Family of muralist killed in Oakland with stolen ICE agent's gun files claim

Family of muralist killed in Oakland with stolen ICE agent's gun files claim

Ramos was shot and killed on Sept. 29, 2015 while working on a mural project under the I580 overpass in Oakland. (Photo: Facebook)

An administrative claim was filed with the Department of Homeland Security this week relating to the death of artist Antonio Ramos last September with a gun stolen from the car of a government agent.

Ramos, a 27-year-old muralist working on Oakland Superheroes Mural Project, a community outreach group whose primary goal is to end violence by introducing area at-risk youth to the arts, was shot in broad daylight in an apparent robbery gone bad.

Charged with Ramos’s murder is Marquise Holloway, 20, who maintains he shot the artist by accident.

The gun used by Holloway to kill Ramos, a government-issued Glock 26 9mm caliber pistol, was stolen on Sept. 13, 2015 from an unattended vehicle parked in the vicinity of Second Street and South Park Street in San Francisco — a high crime area — by an immigration and Customs Enforcement agent who was visiting the city.

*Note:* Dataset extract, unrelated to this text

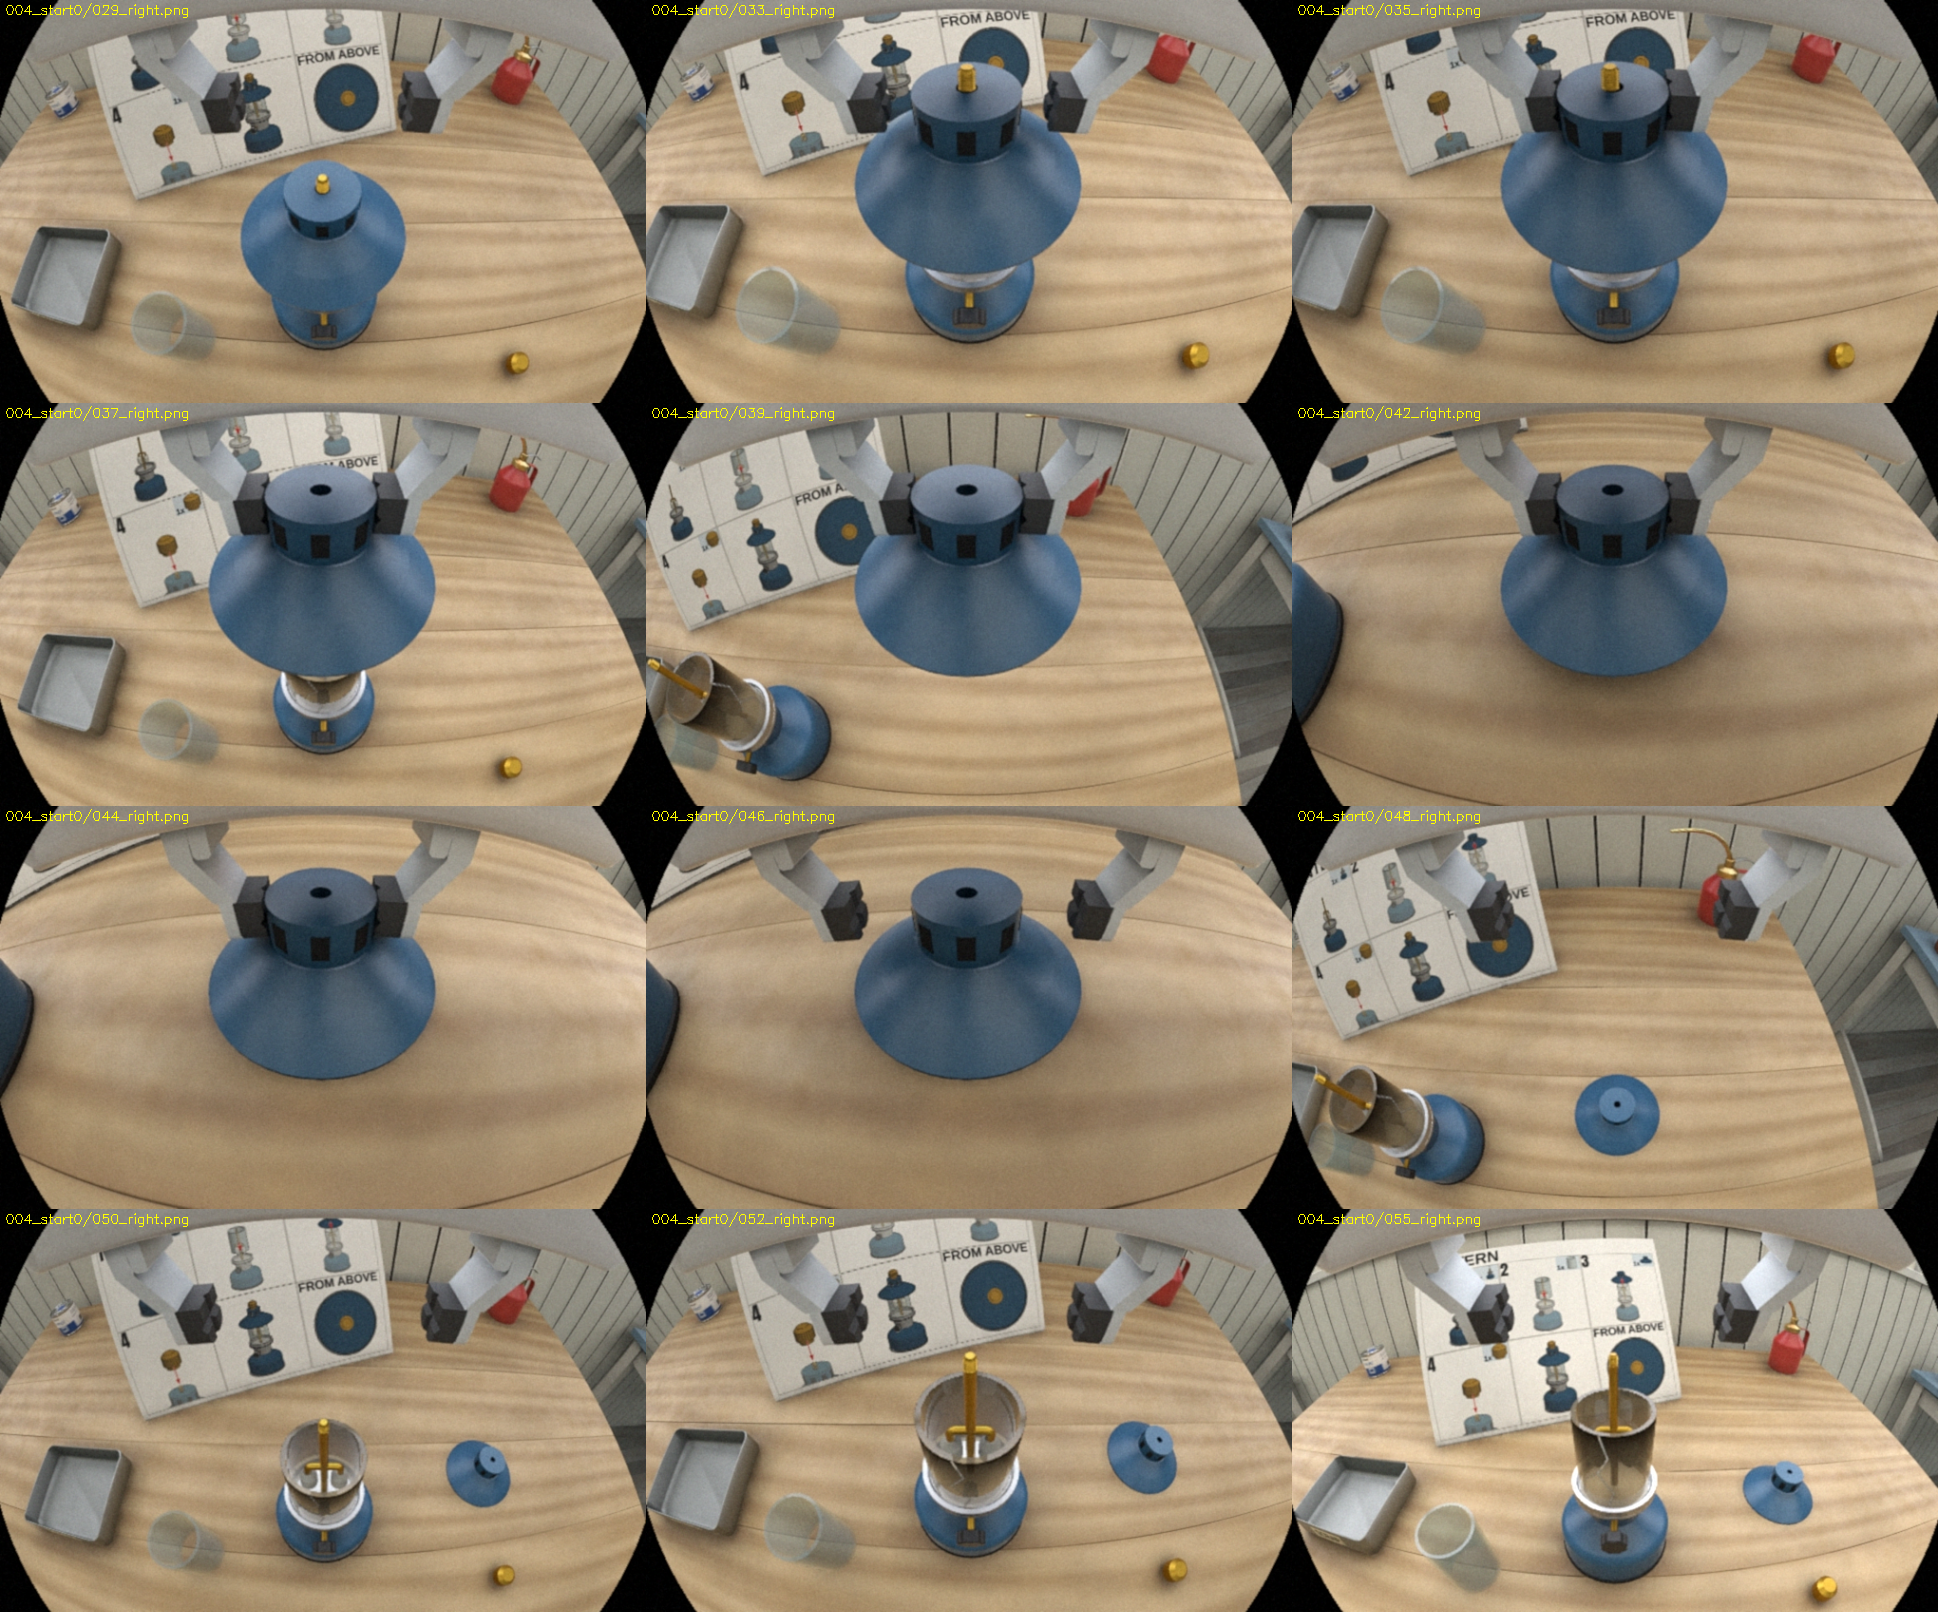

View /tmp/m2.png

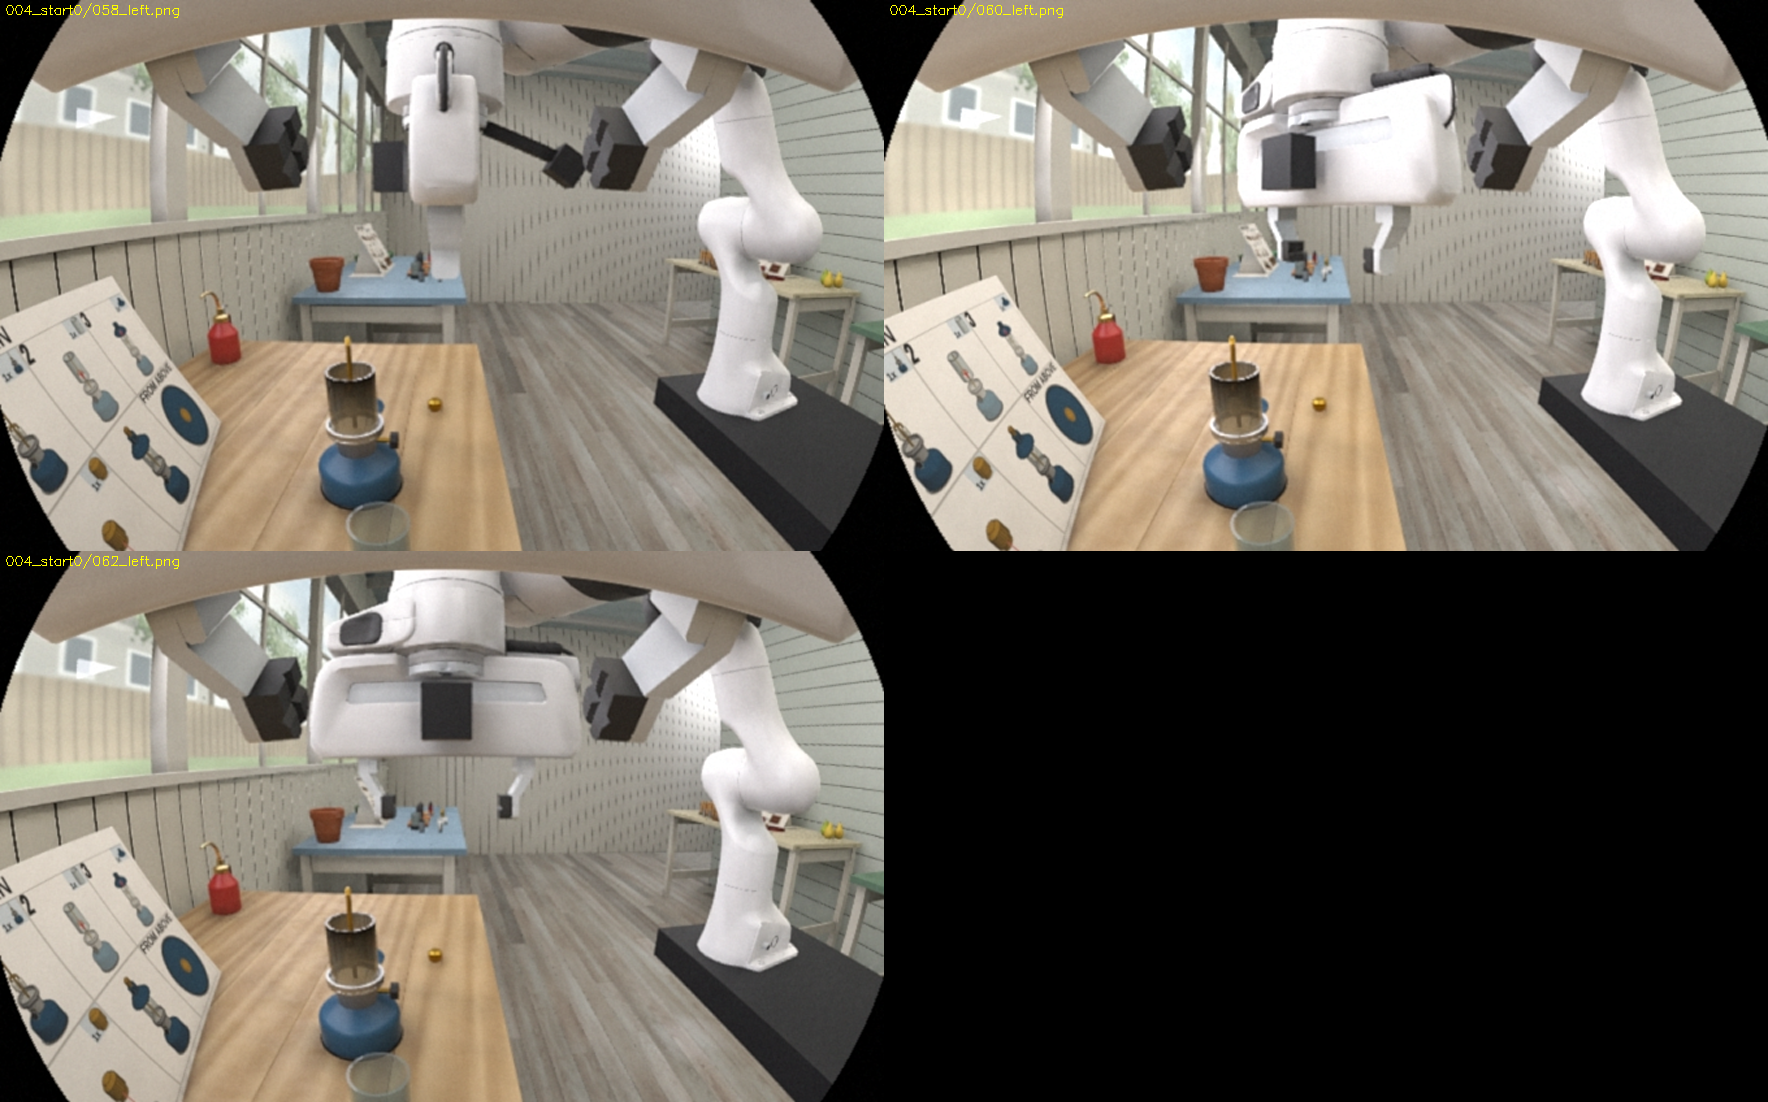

That part of the city had experienced a staggering 5,508 auto break-ins in the six-months before Ramos’s death, more than twice the average for other parts of the city.

The gun was inside a bag with three loaded magazines, the agent’s badge and a baton. It was not secured with the agency-required safety-locking device or in a lockbox.

The 167-page claim made on the behalf of Teresa Lopez and Red Ramos, Antonio’s parents, takes the government to task for what it characterizes as shoddy and irresponsible practices in firearm storage.

“Unfortunately, this is a rampant, agency-wide problem for ICE that has been well-documented for nearly a decade,” said Frank Pitre of Cotchett, Pitre & McCarthy, the firm representing the Ramos family, in a statement. “Despite ICE’s knowledge and awareness of the problem and despite recommendations by other government agencies for corrective action, ICE agents continue to have their unsecured firearms stolen at alarming rates.”

The claim references a 2010 report from DHS’s Office of Inspector General that found 179 of the 243 firearms — or 74 percent — lost between 2006 and 2008 were lost due to failure of the agent to properly secure the weapon, and according to the OIG, “all 179 losses may have been prevented had the officers properly safeguarded their firearms.”

These included incidents where ICE officers drove off with a gun on the bumper of a vehicle and left firearms in places such as a fast food restaurant parking lot, a bowling alley, and a clothing store. In one case, an ICE officer stored the keys for his assigned government-owned vehicle next to a windshield wiper blade in plain view with an unsecured firearm, radio and body armor left inside the vehicle.

Pitre, who is also representing the parents of Kathryn Steinle, killed as she was walking along San Francisco’s iconic Pier 14 with a gun stolen from a the car of another federal agent, says the Ramos family is fundamentally seeking that ICE be held accountable and change their policies to better safeguard their weapons.